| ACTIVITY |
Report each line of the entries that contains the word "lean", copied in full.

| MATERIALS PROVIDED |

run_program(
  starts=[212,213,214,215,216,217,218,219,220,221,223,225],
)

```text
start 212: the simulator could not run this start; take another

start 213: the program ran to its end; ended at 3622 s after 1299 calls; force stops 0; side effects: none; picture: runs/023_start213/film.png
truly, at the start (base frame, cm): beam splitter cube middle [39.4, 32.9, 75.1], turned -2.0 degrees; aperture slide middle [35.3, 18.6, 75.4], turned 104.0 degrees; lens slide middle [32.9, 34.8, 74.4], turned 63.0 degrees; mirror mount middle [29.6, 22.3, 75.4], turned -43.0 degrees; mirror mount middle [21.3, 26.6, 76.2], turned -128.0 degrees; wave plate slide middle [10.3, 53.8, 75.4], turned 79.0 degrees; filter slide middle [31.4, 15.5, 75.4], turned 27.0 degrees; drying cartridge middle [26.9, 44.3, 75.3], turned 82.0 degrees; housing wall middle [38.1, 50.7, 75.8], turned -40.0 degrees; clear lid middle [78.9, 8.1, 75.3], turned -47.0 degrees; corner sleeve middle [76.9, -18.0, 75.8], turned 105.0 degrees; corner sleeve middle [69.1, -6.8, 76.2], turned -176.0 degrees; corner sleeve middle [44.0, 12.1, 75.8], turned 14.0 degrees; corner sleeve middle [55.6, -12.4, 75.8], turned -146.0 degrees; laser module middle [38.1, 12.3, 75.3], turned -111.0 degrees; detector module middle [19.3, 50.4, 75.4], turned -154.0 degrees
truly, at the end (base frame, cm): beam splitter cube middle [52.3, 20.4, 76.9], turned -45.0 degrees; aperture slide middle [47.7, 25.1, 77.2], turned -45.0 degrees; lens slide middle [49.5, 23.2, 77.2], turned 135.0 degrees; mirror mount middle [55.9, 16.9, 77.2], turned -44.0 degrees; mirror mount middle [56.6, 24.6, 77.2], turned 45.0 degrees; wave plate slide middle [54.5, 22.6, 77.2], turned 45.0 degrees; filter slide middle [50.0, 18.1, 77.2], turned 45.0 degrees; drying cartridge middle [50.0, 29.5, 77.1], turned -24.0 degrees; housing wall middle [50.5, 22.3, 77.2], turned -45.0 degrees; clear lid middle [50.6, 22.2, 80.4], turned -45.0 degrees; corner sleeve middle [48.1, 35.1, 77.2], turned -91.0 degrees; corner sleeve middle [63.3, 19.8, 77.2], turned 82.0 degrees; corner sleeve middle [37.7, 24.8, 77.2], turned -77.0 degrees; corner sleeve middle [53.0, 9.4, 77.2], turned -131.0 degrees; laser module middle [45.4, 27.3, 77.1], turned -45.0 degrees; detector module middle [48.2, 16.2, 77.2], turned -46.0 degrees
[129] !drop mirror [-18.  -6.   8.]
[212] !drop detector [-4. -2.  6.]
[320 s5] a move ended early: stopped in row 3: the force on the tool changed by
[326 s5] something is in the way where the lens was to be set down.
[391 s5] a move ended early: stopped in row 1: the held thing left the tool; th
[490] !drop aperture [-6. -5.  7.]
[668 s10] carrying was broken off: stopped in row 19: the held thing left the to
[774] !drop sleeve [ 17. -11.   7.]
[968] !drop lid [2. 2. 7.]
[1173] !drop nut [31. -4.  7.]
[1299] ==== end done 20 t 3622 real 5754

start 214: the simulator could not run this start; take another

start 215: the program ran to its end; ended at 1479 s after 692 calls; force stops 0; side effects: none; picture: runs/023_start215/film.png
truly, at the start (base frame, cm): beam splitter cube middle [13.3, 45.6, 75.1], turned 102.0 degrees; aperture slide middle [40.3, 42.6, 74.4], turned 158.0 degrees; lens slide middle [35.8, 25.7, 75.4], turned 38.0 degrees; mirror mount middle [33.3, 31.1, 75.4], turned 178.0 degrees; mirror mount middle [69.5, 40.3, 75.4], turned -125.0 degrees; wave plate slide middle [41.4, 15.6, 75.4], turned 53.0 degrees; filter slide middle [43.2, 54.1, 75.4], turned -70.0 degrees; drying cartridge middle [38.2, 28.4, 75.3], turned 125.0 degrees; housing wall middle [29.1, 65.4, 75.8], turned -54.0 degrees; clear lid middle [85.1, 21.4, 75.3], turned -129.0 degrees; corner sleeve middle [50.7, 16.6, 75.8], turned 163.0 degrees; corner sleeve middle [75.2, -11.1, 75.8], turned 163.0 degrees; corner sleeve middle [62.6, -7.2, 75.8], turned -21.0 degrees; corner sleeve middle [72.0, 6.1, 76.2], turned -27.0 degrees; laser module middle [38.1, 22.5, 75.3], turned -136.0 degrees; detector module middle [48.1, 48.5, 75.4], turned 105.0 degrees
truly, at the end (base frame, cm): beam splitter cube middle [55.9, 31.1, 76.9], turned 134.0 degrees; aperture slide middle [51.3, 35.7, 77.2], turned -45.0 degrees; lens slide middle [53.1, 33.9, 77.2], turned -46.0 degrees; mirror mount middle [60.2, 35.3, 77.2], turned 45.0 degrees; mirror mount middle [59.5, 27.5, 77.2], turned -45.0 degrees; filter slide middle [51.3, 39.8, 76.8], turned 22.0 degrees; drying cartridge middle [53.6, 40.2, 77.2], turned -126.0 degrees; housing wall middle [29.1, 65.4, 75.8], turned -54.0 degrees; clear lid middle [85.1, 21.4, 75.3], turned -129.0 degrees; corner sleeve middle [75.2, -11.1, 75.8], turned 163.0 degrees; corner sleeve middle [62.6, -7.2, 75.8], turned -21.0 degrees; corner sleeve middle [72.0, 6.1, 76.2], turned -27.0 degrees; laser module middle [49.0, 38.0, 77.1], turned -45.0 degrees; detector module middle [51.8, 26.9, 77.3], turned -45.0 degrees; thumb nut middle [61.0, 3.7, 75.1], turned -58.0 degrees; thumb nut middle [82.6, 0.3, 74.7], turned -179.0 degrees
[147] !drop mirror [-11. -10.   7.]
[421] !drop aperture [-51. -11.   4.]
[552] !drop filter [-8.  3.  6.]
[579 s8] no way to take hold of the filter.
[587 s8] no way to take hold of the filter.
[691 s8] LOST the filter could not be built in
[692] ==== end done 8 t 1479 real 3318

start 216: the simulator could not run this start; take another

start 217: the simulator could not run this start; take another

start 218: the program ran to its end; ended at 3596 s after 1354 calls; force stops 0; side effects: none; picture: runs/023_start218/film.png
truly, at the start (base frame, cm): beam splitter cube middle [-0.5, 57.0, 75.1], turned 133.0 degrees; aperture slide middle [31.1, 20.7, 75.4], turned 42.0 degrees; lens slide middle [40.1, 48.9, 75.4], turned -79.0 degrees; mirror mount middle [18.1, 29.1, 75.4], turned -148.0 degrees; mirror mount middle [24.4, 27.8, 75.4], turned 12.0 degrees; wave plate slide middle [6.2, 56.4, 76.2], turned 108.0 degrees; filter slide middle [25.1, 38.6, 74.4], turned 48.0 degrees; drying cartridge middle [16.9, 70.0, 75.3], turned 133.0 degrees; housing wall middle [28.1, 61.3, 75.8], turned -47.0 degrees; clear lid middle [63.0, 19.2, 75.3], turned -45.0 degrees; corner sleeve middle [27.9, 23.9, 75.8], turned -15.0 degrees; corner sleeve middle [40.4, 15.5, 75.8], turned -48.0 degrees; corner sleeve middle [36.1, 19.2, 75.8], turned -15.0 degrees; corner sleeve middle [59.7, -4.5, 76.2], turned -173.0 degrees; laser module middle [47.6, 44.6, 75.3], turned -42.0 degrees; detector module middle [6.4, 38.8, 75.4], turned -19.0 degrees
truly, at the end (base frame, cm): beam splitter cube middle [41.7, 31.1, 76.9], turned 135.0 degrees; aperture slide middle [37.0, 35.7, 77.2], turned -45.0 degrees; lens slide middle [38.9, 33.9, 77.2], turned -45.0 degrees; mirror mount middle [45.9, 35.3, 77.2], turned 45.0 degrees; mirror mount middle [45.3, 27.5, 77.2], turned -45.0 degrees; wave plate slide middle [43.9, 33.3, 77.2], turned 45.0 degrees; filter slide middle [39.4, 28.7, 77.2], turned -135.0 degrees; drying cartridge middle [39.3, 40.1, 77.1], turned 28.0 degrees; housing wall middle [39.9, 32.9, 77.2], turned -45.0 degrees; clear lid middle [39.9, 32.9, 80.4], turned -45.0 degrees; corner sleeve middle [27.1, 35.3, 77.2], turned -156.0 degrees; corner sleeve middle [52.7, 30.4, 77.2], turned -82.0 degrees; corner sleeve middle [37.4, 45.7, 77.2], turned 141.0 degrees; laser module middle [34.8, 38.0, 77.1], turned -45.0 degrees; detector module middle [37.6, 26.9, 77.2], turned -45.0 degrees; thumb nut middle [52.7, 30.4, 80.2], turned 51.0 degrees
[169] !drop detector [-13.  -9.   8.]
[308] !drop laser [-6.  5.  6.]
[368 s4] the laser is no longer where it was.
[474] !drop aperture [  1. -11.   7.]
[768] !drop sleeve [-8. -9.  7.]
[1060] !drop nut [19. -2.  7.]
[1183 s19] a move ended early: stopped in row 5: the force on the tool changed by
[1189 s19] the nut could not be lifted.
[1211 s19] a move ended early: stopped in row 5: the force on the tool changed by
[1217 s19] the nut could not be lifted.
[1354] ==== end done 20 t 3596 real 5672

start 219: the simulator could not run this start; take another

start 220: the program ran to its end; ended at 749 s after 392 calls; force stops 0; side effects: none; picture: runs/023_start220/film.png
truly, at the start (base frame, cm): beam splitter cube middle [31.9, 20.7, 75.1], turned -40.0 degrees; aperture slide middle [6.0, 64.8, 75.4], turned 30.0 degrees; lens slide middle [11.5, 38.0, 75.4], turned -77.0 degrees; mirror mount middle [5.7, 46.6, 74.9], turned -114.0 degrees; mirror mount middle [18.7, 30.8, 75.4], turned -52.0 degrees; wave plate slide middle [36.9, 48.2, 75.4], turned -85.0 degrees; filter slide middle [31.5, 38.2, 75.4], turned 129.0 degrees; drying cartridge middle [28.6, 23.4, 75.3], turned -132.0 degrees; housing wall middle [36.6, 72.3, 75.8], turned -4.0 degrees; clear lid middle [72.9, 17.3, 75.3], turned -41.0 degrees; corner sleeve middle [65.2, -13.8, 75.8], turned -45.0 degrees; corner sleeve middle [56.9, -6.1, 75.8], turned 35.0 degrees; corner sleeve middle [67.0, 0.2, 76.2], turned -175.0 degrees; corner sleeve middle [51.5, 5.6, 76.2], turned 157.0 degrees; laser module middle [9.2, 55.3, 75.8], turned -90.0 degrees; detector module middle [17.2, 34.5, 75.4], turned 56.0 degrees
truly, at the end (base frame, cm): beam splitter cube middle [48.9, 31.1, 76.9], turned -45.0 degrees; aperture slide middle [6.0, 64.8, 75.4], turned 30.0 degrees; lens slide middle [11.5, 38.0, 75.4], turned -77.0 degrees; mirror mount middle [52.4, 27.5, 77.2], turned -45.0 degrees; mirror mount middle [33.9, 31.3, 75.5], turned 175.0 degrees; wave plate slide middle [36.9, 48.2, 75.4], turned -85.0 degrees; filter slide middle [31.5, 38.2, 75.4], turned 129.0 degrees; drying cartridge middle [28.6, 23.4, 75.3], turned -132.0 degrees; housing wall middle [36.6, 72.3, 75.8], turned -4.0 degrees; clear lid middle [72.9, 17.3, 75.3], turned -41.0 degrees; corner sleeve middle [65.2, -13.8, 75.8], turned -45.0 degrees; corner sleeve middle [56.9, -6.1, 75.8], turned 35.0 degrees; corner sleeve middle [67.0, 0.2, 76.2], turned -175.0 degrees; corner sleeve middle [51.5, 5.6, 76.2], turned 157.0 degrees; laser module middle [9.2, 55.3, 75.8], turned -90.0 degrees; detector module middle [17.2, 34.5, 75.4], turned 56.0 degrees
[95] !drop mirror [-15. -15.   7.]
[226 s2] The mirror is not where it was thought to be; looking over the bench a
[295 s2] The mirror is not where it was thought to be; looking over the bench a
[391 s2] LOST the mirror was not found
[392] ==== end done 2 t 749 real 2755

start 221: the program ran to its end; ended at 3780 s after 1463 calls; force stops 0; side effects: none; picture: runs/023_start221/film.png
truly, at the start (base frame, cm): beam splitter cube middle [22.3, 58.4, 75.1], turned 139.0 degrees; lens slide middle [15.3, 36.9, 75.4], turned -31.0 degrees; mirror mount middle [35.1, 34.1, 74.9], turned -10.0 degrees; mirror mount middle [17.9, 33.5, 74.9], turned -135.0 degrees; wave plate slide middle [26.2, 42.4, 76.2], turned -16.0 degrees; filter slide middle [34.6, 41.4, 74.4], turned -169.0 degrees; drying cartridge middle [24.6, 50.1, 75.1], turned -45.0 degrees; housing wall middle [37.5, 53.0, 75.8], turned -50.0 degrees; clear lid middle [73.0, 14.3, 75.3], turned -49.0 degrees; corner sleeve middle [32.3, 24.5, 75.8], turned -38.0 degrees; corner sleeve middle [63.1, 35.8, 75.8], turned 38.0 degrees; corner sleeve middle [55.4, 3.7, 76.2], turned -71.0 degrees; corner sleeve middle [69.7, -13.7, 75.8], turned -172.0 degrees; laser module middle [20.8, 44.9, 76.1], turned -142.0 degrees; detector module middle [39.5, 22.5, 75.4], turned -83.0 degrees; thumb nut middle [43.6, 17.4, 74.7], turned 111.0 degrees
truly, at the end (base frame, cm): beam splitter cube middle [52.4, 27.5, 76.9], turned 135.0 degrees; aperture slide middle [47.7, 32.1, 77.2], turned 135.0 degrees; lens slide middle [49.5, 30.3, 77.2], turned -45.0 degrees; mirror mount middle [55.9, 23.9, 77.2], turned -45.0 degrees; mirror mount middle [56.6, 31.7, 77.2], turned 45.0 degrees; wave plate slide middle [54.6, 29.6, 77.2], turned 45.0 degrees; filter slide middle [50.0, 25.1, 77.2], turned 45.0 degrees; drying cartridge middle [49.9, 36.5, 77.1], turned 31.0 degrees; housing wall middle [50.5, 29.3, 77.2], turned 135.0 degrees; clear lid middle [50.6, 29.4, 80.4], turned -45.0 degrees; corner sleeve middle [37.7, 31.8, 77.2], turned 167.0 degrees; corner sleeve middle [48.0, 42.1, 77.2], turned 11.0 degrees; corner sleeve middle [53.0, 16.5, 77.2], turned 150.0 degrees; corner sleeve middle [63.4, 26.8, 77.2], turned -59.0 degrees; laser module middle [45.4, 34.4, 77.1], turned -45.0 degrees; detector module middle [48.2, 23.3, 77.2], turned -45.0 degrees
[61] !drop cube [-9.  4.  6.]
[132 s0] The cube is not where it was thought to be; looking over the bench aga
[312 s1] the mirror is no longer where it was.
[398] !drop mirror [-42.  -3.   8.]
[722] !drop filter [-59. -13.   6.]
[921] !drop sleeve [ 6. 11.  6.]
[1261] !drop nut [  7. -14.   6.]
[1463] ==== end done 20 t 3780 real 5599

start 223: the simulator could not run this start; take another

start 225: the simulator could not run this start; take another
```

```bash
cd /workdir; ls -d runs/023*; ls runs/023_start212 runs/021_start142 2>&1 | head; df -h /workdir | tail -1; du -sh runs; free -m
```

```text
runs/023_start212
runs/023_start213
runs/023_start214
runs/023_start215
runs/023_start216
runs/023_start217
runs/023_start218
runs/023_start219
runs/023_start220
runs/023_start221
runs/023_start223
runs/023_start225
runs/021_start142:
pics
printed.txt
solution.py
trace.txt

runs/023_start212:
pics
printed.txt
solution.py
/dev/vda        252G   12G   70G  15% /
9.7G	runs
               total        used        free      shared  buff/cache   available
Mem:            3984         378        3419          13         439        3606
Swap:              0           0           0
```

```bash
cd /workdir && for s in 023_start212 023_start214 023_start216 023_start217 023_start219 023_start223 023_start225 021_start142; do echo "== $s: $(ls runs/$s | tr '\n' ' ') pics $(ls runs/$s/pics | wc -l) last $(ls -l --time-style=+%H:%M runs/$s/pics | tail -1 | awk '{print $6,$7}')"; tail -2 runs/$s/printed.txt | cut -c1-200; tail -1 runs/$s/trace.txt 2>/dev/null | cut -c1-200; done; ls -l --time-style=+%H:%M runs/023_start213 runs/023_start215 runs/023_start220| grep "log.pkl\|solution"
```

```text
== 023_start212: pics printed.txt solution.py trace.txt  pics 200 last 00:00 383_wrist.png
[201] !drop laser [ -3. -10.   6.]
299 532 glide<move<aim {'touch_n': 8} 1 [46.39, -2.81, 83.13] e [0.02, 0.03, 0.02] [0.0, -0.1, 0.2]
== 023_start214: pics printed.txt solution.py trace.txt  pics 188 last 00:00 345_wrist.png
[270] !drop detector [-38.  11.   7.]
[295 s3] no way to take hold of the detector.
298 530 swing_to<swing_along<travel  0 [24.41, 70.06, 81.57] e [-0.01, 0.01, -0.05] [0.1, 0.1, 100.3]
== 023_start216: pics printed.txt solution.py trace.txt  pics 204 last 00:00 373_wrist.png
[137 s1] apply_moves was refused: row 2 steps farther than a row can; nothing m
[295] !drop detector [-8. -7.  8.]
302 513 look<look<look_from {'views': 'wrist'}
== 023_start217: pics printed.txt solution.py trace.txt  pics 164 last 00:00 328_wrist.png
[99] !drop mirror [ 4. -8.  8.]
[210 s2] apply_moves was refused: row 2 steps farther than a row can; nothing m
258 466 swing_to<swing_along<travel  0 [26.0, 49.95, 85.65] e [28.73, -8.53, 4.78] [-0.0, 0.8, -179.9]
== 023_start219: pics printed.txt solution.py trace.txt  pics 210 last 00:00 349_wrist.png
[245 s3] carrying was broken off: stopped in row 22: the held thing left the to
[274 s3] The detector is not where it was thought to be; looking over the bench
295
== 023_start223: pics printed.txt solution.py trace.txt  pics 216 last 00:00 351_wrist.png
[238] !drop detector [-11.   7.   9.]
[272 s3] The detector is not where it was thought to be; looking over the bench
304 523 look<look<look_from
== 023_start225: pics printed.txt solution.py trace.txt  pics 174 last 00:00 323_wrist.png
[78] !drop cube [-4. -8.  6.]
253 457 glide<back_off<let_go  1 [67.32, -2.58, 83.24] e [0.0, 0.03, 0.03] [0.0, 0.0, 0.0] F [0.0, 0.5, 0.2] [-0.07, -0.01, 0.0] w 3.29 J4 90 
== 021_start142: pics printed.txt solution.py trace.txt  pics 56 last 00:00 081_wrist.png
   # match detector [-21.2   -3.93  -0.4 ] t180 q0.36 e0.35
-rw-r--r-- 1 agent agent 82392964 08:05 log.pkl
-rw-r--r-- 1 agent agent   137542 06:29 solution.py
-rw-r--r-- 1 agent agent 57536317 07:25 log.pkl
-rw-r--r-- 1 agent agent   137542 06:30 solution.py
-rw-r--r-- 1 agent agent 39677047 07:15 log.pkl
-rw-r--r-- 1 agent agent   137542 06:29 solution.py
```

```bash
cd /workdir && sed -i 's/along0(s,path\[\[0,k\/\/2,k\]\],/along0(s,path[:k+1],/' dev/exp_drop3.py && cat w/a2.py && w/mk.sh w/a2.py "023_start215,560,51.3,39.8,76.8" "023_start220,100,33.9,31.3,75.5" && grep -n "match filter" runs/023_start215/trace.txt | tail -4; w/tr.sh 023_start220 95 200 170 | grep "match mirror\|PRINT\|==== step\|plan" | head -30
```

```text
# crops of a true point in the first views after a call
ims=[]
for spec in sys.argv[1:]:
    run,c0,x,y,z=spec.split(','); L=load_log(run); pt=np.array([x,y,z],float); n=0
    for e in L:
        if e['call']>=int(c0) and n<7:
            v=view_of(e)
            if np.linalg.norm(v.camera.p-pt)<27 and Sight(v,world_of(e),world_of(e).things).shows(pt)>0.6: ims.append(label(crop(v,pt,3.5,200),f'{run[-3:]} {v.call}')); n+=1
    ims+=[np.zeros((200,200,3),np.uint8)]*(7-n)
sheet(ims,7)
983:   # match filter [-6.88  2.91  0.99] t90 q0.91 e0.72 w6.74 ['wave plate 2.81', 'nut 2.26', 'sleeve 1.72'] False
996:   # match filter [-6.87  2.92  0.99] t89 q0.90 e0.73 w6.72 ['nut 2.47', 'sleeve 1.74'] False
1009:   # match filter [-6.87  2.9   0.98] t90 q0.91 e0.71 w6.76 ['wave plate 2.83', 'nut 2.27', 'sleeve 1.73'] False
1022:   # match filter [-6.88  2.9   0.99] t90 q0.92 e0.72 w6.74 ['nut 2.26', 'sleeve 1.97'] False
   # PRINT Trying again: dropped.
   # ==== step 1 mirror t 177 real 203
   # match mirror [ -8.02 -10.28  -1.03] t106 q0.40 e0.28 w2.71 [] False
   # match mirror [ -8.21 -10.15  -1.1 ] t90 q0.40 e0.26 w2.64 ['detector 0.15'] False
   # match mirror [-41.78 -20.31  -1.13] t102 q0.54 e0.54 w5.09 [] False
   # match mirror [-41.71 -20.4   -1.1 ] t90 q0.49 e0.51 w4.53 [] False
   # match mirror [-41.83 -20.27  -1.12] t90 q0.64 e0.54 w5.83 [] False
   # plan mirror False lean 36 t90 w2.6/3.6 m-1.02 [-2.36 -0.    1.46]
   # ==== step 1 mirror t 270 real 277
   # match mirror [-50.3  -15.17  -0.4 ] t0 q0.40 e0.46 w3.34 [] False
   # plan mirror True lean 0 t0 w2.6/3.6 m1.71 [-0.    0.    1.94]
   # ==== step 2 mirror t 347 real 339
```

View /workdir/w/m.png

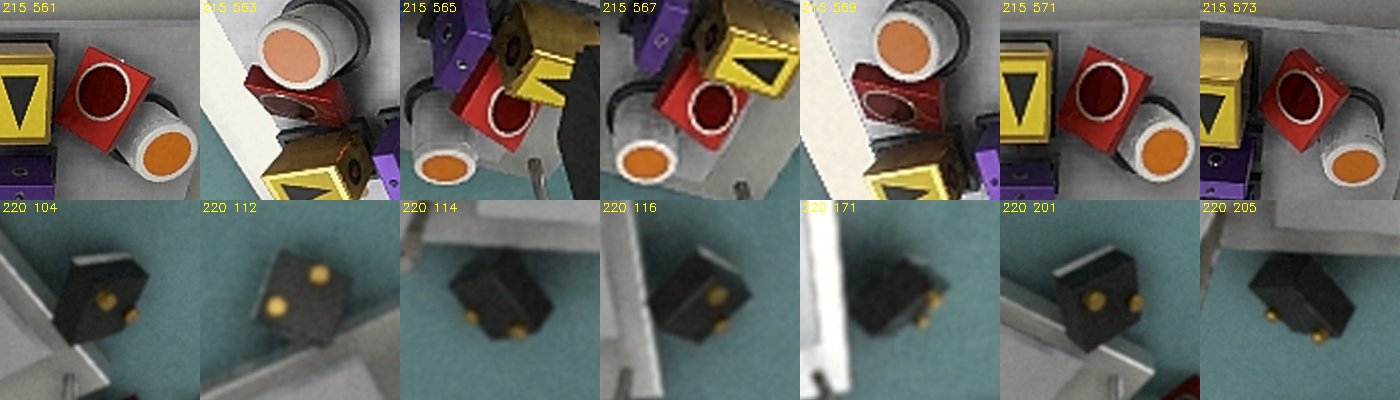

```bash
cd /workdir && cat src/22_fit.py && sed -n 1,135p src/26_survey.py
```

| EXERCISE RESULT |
   # plan mirror False lean 36 t90 w2.6/3.6 m-1.02 [-2.36 -0.    1.46]
   # plan mirror True lean 0 t0 w2.6/3.6 m1.71 [-0.    0.    1.94]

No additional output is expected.